CLS reported its highest-ever average daily settlement volumes in January 2026, with all products reaching $2.765 trillion - up 16% from December 2025 and 24.4% year-on-year. The record underscores CLS's central role as the primary payment-versus-payment settlement utility for foreign exchange markets.
Volume Breakdown
FX swaps drove the majority of settlement activity, averaging $1.839 trillion daily - the second-highest level ever recorded for the product category. FX swaps are the most actively traded instrument in global FX markets, used primarily by banks and institutional investors for short-term funding and hedging.
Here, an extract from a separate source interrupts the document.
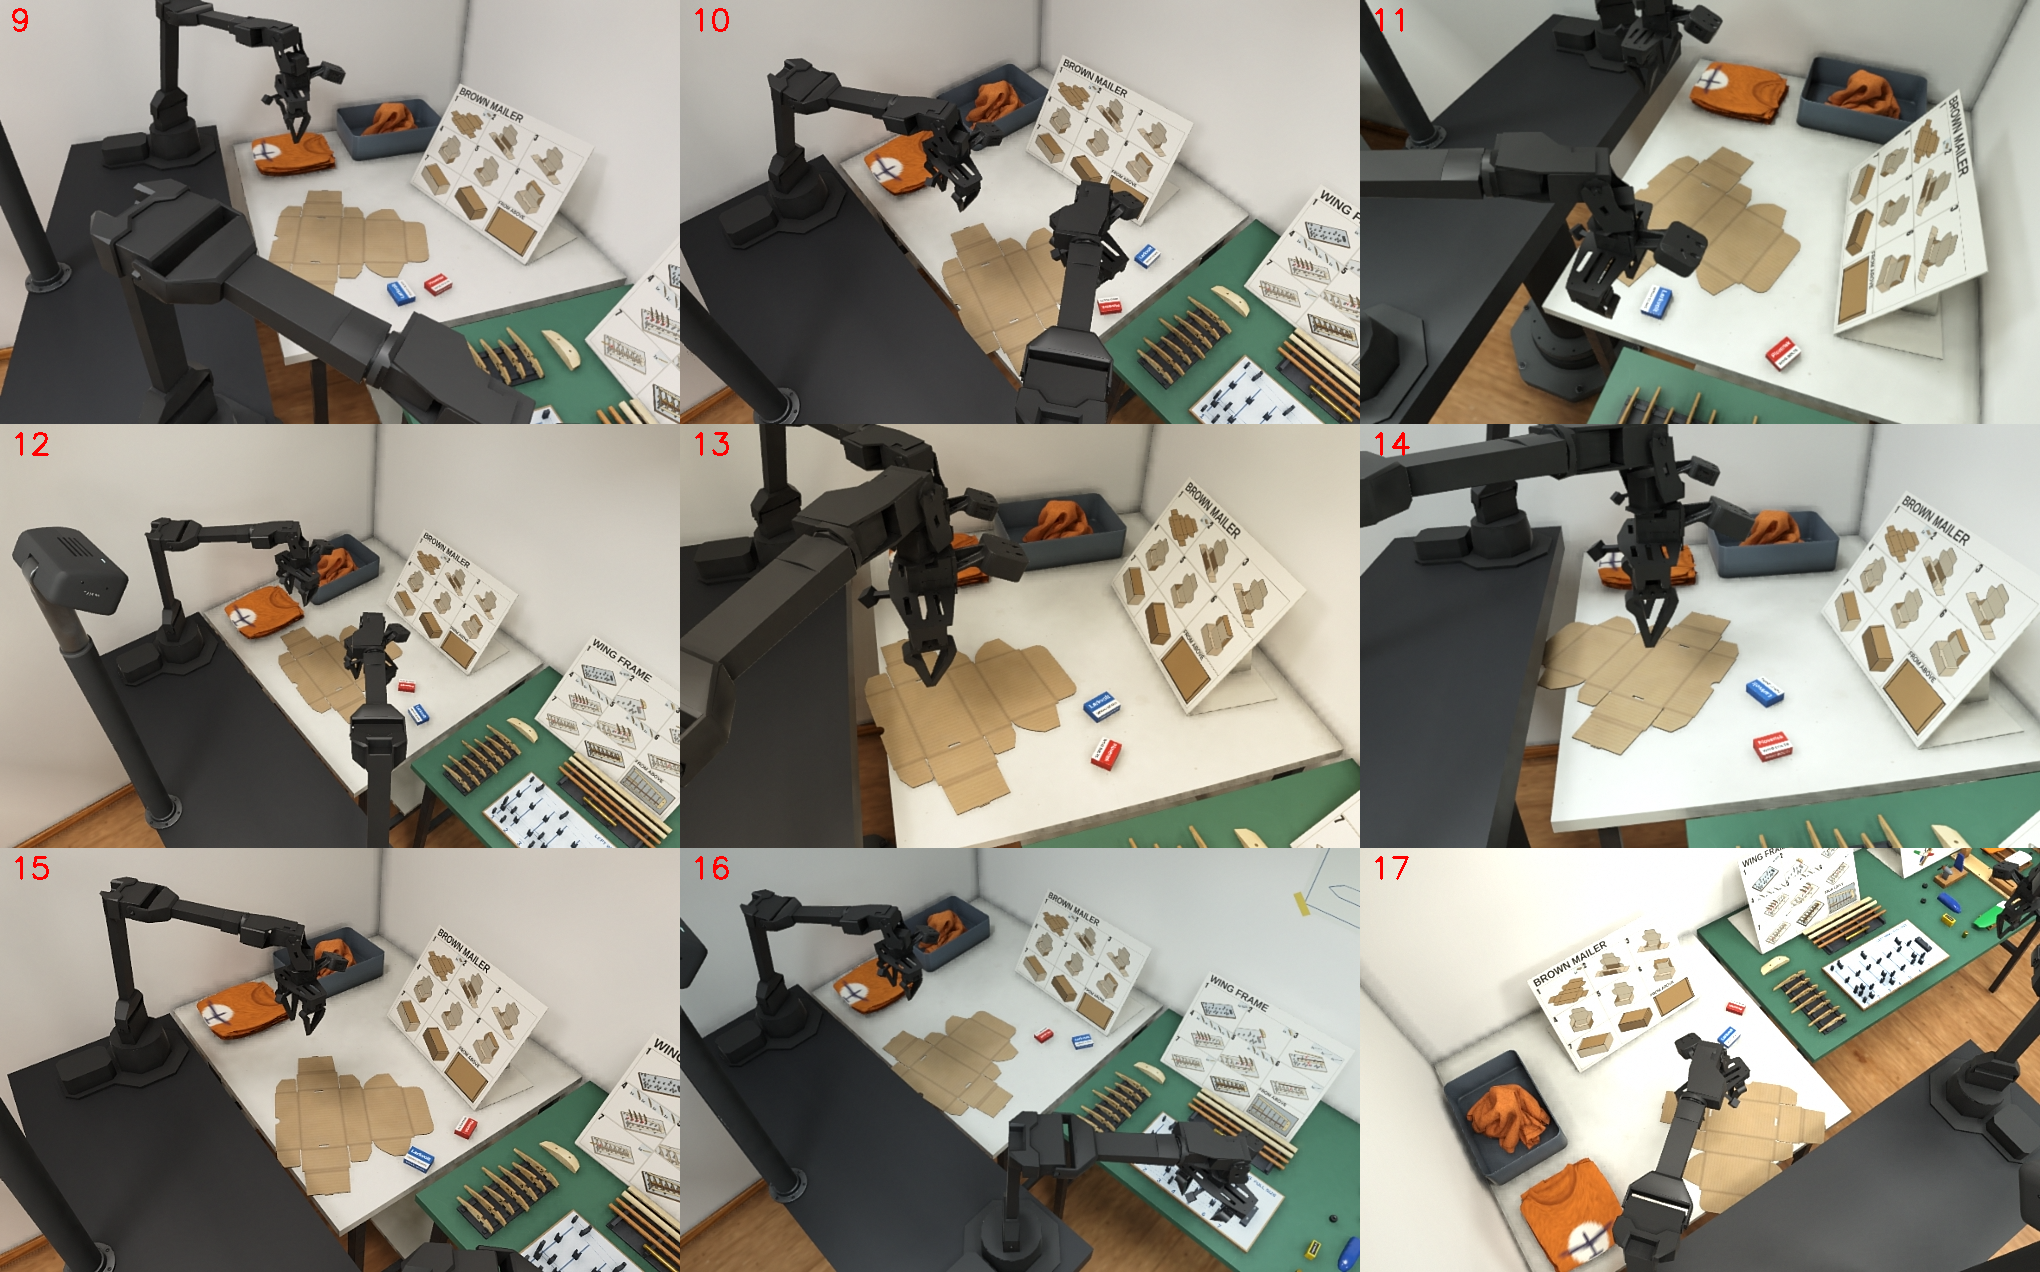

CLSNet, the bilateral payment netting service, processed an average of $169 billion in Q4 2025, including a single-day record of $664 billion netted on December 17, 2025. CLSNet extends CLS's risk mitigation to currency pairs and counterparties not eligible for CLS Settlement, providing netting calculations and payment confirmation for emerging market and restricted currencies.
Market Context
The volume surge reflects broader FX market dynamics. Global FX turnover has been driven higher by interest rate divergence across major economies, geopolitical hedging demand, and the continued growth of algorithmic and electronic trading that generates higher transaction counts. The January spike aligns with seasonal patterns, as portfolio rebalancing and new allocation decisions at the start of the year typically drive elevated volumes.
CLS settles transactions in 18 currencies through its payment-versus-payment mechanism, which eliminates settlement risk - the risk that one party delivers its currency while the other defaults. The Bank for International Settlements has estimated that global FX settlement risk affects approximately $2.2 trillion daily in transactions that lack adequate risk mitigation. CLS's record volumes suggest that for the major currency pairs it covers, the industry continues to concentrate settlement through the risk-managed utility.
Membership Expansion
The volume records follow CLS's addition of three new settlement members in 2025, including ABN AMRO's return to the platform. The expansion of the membership base contributes to higher settlement volumes by bringing more bilateral trading relationships into the CLS settlement pool.